Cook found his answer when he joined Apple in 1998 under CEO Steve Jobs. He connected instantly with the company’s uniquely clear and decisive mission.

“It was just that simple: serve humanity. It was in that moment, after 15 years of searching, something clicked,” Cook said. To illustrate that mission and its challenges, he told a more recent story about rebuffing a shareholder who objected to Apple’s unprofitable environmental initiatives. According to Cook, he ultimately told the critic that he “shouldn’t own Apple stock.”
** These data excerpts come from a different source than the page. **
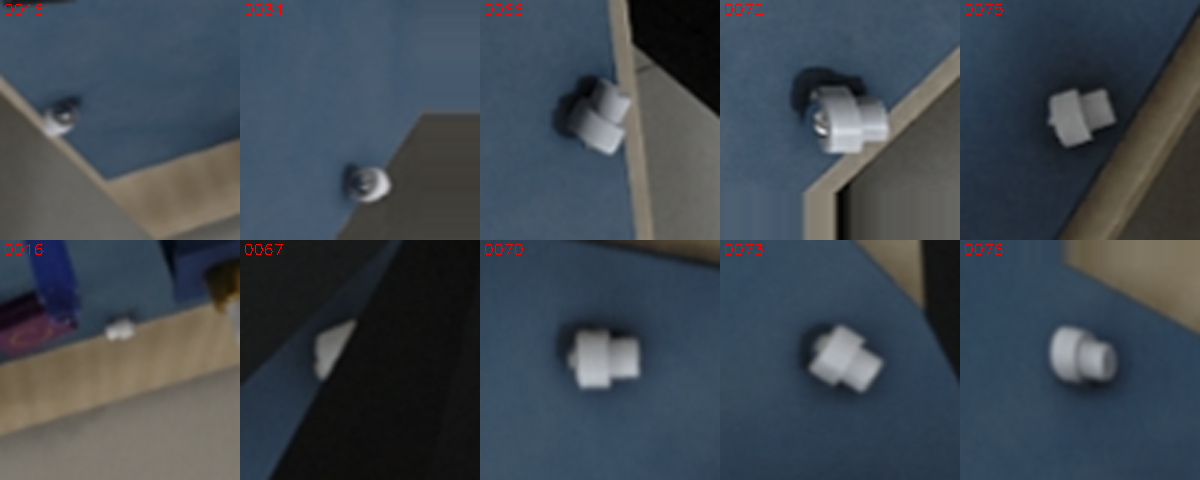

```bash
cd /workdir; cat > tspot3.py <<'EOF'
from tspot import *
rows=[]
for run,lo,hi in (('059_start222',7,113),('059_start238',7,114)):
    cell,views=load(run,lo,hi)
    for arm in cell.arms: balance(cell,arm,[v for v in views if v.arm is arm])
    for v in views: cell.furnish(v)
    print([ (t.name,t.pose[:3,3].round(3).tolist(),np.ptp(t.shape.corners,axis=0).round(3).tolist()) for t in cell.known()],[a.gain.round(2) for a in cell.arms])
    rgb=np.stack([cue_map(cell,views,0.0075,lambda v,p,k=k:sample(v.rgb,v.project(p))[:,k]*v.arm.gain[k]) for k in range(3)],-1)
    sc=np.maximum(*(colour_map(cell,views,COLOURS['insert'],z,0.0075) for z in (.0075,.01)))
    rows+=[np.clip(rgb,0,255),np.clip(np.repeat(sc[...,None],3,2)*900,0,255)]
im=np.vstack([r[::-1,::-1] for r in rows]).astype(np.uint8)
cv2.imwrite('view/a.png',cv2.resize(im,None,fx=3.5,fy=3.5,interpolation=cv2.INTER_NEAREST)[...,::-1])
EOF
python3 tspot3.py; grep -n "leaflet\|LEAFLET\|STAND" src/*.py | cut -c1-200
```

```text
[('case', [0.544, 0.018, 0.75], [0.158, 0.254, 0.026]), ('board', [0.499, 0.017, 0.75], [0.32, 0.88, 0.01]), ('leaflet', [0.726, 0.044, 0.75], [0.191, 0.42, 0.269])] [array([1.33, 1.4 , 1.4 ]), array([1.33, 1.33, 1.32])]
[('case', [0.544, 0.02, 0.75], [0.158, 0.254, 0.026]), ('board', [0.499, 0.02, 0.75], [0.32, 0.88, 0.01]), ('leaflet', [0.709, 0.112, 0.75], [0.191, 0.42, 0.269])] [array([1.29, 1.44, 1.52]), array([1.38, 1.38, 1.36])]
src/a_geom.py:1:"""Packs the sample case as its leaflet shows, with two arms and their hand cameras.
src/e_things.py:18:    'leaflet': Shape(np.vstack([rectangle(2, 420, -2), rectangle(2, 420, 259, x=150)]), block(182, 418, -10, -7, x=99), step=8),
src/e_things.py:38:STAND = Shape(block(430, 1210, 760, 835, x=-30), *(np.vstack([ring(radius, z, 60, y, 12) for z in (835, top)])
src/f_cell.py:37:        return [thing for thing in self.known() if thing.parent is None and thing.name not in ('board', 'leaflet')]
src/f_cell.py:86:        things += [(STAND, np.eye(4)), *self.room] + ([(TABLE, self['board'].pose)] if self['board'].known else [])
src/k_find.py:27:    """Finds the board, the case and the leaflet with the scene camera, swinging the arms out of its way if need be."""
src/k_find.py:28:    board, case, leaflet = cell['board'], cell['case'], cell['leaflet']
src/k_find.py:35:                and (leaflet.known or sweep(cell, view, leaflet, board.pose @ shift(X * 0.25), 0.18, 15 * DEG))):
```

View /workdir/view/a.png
Cook called on the new MIT grads to marshal their skills to help tackle issues from cancer to inequality to climate change. But he cautioned that “technology alone isn’t the solution. And sometimes it’s even part of the problem.” Among the problems bred by technology, Cook cited were “threats to our security, threats to our privacy, fake news, and social media that becomes anti-social.” He continued that, “Sometimes the very technology that is meant to connect us, divides us.”

As an alternative, Cook reiterated Jobs’ frequent dictum that technology should be guided by the insights of the humanities and liberal arts. “If science is a search in the darkness,” said Cook, “then the humanities are a candle that shows us where we’ve been, and the danger that lies ahead.”
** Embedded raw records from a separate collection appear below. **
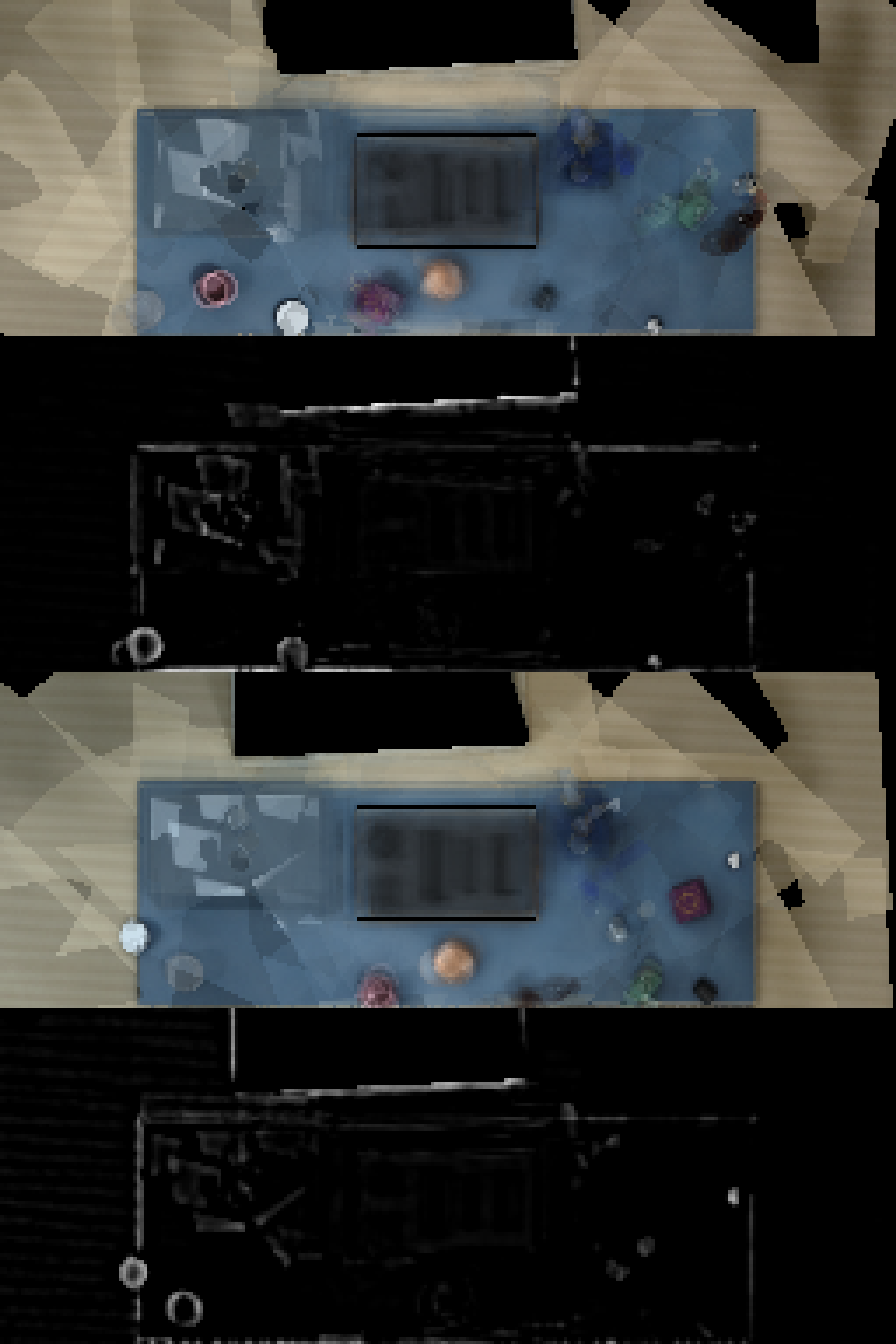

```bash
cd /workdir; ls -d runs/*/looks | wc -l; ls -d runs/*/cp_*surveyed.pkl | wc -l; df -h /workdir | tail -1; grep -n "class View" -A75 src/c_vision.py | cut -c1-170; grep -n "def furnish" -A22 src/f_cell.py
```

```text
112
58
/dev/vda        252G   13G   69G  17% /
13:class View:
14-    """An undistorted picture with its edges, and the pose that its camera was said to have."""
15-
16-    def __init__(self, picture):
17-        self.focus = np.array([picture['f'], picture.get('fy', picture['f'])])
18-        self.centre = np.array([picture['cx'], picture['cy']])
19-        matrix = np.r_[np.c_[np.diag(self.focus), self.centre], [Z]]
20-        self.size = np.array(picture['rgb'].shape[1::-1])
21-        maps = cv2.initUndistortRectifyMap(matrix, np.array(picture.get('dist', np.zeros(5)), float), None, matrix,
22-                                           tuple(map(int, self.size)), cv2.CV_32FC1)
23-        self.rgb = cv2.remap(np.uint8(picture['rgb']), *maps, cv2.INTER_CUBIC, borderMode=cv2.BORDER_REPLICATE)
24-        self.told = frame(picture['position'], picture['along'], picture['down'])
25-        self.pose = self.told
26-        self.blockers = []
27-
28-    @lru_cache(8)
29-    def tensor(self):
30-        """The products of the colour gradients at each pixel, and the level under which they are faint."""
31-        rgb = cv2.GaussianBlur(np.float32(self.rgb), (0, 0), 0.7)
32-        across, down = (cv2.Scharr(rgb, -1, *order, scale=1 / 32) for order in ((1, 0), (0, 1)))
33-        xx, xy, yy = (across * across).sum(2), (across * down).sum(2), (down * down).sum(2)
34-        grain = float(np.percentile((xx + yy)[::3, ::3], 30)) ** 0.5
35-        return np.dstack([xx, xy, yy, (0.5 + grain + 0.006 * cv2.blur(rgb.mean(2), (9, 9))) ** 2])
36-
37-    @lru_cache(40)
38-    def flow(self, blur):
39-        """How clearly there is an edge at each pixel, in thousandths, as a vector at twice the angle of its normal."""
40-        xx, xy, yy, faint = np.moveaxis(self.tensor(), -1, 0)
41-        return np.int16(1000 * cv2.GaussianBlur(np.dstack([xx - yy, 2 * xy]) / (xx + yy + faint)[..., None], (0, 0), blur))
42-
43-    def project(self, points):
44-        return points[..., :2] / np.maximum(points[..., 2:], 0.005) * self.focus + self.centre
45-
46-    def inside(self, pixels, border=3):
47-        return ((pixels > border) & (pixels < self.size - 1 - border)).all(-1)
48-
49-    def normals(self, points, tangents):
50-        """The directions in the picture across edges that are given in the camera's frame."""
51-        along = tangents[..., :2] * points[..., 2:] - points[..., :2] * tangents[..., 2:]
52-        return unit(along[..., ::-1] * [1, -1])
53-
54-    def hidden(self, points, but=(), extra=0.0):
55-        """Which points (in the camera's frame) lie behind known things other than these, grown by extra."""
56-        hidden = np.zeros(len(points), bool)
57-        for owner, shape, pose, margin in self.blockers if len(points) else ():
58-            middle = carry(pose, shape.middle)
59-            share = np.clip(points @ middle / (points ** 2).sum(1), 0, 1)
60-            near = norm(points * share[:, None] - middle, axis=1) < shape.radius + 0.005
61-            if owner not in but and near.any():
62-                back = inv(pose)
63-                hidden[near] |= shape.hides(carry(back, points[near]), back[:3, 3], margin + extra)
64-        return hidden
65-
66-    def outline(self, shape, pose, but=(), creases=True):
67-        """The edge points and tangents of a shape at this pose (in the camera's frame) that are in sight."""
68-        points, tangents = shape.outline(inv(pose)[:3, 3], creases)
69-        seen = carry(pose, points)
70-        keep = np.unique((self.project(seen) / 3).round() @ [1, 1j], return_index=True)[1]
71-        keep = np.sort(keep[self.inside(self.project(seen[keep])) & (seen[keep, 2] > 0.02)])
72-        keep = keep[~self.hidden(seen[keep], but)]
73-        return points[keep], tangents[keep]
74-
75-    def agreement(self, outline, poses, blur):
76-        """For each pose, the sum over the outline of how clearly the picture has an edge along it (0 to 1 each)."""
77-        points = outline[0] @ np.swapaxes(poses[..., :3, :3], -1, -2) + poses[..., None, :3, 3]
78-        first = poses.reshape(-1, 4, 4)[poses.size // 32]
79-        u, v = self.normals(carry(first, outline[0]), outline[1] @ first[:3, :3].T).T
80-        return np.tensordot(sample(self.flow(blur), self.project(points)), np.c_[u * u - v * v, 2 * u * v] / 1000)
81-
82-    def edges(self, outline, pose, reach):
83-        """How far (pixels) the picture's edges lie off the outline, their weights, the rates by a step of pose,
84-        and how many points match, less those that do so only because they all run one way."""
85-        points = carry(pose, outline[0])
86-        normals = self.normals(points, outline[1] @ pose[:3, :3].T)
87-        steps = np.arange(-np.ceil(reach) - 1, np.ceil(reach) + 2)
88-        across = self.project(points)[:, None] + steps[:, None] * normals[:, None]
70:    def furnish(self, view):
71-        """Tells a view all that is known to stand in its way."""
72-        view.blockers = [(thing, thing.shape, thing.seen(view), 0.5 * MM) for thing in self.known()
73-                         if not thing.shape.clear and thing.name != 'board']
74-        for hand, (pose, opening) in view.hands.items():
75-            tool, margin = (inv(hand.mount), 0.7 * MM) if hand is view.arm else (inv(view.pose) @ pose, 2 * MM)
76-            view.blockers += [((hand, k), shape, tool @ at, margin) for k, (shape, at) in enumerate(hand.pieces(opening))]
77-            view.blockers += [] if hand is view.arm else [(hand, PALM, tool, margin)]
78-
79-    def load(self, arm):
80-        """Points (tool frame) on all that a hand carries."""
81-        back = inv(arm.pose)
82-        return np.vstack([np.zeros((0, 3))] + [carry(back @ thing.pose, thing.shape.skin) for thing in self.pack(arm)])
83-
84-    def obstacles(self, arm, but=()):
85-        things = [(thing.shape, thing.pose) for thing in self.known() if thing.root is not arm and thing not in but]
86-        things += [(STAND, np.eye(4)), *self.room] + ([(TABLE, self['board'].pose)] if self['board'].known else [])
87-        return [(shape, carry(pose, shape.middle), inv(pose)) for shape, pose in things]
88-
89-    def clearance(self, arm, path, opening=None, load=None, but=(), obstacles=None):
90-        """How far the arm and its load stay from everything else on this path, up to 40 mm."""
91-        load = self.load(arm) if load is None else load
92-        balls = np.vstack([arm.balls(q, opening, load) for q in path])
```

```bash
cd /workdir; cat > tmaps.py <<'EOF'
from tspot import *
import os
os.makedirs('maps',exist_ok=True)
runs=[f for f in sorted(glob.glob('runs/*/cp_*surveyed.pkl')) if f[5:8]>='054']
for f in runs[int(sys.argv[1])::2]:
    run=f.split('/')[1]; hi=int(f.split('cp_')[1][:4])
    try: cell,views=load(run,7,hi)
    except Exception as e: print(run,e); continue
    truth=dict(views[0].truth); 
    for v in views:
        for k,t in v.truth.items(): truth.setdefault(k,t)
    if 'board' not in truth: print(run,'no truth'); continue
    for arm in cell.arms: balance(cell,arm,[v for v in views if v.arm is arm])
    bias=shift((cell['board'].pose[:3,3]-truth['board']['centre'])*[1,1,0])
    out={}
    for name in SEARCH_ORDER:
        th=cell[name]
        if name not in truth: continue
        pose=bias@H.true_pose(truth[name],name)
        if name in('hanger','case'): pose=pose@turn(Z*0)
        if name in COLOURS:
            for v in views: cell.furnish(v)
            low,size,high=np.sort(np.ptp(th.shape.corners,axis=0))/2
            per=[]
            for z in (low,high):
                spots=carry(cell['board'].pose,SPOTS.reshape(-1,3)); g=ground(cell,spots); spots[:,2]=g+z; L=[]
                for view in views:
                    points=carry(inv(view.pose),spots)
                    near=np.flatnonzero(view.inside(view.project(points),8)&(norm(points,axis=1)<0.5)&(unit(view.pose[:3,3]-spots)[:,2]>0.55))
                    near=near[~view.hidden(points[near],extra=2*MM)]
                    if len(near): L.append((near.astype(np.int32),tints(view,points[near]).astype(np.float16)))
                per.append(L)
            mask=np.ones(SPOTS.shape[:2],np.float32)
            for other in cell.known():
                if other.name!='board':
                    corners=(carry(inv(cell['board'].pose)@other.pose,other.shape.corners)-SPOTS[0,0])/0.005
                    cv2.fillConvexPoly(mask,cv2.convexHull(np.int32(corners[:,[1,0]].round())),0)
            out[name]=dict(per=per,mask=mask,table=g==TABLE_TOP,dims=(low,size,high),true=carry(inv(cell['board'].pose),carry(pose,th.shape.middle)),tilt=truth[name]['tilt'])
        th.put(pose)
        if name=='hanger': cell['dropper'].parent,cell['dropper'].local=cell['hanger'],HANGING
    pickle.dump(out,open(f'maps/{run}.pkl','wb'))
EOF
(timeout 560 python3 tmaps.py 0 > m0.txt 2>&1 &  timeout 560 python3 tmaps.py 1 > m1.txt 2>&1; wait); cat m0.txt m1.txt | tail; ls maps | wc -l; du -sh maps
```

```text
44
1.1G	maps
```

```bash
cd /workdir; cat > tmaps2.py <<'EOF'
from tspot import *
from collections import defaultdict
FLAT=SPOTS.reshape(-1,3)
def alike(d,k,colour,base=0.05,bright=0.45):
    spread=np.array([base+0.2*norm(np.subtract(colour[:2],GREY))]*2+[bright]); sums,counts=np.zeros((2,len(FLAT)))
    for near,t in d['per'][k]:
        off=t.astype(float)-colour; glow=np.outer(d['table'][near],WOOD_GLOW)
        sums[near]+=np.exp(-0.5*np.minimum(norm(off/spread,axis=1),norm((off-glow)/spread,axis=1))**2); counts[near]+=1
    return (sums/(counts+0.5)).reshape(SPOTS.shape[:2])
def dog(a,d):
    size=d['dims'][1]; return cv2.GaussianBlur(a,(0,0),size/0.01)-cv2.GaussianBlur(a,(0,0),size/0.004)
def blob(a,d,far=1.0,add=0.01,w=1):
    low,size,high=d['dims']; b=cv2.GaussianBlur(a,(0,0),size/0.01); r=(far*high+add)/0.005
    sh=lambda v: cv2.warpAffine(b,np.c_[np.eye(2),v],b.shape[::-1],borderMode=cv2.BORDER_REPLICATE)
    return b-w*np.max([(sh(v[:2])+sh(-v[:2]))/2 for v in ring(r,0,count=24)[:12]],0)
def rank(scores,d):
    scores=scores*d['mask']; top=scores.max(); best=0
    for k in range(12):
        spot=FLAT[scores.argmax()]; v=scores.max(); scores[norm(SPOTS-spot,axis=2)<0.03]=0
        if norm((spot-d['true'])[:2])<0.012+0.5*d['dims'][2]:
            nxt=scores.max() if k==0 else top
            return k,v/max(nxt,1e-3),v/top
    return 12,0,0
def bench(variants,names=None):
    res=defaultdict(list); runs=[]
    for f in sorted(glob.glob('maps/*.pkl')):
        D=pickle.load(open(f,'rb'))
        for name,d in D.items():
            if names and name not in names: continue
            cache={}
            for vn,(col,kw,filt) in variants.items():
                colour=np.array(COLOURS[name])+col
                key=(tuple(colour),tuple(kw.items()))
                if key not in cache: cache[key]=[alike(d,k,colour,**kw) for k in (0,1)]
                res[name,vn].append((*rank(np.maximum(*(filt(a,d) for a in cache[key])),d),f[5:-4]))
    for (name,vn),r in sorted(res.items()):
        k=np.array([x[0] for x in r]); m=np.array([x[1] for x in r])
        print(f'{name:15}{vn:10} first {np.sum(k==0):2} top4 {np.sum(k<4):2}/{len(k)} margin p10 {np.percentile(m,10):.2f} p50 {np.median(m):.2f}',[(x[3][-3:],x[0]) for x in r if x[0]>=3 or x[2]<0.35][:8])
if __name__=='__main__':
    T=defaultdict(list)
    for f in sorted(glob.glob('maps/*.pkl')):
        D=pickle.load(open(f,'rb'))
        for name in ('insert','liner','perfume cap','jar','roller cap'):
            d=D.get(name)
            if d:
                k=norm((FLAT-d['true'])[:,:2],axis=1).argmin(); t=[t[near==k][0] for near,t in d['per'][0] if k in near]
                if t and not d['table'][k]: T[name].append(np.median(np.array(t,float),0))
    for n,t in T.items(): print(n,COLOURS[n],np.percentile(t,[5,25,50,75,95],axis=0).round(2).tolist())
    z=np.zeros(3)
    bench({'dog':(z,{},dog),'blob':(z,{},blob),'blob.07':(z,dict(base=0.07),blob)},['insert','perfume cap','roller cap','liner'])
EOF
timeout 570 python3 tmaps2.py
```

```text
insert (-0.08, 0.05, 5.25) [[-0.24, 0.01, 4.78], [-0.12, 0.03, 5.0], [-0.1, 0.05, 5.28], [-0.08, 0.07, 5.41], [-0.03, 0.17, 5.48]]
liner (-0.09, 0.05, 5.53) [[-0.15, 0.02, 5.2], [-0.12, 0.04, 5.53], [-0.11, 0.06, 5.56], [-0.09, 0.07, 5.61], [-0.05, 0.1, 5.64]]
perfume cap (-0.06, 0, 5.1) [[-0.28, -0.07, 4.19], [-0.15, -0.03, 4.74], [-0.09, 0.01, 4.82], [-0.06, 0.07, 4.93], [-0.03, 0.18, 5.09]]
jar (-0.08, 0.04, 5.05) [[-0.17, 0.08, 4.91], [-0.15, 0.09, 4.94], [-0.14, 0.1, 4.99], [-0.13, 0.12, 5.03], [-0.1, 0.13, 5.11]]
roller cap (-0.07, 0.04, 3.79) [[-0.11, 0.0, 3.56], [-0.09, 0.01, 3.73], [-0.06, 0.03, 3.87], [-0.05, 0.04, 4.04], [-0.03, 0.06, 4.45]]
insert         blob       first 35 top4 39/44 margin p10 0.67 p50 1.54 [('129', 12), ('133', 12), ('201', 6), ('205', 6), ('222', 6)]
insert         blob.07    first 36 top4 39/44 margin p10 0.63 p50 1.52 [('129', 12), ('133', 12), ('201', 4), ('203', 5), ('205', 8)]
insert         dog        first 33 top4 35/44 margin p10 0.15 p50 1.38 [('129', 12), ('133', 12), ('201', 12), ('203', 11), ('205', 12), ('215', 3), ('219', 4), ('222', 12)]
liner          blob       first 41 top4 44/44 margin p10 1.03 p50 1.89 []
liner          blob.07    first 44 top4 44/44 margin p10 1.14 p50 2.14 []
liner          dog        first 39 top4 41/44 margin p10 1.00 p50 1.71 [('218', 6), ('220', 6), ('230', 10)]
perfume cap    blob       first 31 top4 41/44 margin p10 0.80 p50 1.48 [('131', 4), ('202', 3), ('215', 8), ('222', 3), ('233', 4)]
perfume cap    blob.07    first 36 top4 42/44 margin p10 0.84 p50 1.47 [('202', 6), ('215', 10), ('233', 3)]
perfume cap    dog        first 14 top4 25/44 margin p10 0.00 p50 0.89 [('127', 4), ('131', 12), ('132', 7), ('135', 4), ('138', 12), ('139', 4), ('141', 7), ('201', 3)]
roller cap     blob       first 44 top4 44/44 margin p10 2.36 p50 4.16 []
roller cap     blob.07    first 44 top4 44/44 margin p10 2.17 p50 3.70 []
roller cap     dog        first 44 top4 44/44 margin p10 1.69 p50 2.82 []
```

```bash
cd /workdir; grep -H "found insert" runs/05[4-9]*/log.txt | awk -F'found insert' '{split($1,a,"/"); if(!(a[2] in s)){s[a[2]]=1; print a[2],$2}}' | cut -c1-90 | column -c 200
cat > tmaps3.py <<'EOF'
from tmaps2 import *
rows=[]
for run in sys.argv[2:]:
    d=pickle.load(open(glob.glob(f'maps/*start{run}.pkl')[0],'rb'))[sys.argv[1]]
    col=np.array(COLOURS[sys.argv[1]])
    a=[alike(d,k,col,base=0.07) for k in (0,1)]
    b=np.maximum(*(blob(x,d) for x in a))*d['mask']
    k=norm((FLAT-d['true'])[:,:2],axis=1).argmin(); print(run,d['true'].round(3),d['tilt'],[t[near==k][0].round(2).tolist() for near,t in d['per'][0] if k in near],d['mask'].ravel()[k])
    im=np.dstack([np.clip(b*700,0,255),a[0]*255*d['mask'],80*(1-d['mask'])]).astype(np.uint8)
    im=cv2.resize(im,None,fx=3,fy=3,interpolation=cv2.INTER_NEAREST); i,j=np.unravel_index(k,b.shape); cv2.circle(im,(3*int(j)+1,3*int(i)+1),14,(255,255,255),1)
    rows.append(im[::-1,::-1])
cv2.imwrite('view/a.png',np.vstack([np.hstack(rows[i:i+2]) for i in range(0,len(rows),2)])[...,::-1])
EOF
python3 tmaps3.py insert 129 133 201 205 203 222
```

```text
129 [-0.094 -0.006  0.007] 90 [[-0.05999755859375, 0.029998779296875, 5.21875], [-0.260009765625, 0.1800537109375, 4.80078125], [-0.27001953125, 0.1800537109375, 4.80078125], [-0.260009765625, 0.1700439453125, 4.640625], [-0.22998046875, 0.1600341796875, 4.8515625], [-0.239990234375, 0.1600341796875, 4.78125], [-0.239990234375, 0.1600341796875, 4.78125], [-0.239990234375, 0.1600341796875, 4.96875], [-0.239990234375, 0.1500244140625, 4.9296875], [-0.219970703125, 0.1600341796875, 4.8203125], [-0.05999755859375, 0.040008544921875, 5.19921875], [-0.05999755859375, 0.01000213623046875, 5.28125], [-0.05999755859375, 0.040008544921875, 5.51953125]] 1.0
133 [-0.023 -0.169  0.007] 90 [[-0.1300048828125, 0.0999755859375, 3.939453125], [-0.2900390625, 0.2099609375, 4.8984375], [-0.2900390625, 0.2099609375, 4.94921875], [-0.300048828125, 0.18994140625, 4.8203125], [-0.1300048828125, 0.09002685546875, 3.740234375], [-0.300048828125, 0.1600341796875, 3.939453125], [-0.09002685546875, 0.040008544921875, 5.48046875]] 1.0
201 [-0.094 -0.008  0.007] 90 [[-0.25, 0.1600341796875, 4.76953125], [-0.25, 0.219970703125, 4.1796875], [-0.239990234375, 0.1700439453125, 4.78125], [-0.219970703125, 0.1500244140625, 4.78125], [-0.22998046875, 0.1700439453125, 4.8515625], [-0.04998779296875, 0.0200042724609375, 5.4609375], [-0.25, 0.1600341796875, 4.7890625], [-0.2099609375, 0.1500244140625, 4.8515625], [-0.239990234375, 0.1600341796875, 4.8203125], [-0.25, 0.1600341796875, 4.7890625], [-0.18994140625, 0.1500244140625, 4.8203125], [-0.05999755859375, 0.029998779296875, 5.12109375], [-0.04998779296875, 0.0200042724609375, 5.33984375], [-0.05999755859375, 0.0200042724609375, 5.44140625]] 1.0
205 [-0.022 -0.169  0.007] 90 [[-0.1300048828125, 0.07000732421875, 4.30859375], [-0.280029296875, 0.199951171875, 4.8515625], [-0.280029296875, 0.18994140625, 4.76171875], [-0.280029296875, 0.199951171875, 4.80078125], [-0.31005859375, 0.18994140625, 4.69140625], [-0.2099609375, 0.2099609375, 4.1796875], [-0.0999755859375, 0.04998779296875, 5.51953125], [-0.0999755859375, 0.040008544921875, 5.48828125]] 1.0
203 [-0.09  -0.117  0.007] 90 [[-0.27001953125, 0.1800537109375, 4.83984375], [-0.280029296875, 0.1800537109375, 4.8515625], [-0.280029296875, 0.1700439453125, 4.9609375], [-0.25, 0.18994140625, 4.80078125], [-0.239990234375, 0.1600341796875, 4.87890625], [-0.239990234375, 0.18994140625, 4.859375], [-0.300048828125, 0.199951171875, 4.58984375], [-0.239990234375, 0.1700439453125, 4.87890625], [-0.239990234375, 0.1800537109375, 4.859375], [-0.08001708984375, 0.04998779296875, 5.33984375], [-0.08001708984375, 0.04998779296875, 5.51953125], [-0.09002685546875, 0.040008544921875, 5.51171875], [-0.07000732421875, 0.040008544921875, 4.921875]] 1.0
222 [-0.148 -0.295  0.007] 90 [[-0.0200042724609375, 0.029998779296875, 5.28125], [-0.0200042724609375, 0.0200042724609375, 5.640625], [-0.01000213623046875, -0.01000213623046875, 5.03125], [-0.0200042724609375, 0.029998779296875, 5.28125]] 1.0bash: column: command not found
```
Though the road ahead is fraught, Cook said he is “optimistic, because I believe in your generation, your passion, your journey.”

Cook’s speech wasn’t all grim warnings and grand challenges. He also worked in mild jabs at both Windows computers and President Donald Trump, applauding MIT pranksters who had “obviously . . . taken over the President’s Twitter account. I can tell college students are behind it because most of the tweets happen at 3 a.m.”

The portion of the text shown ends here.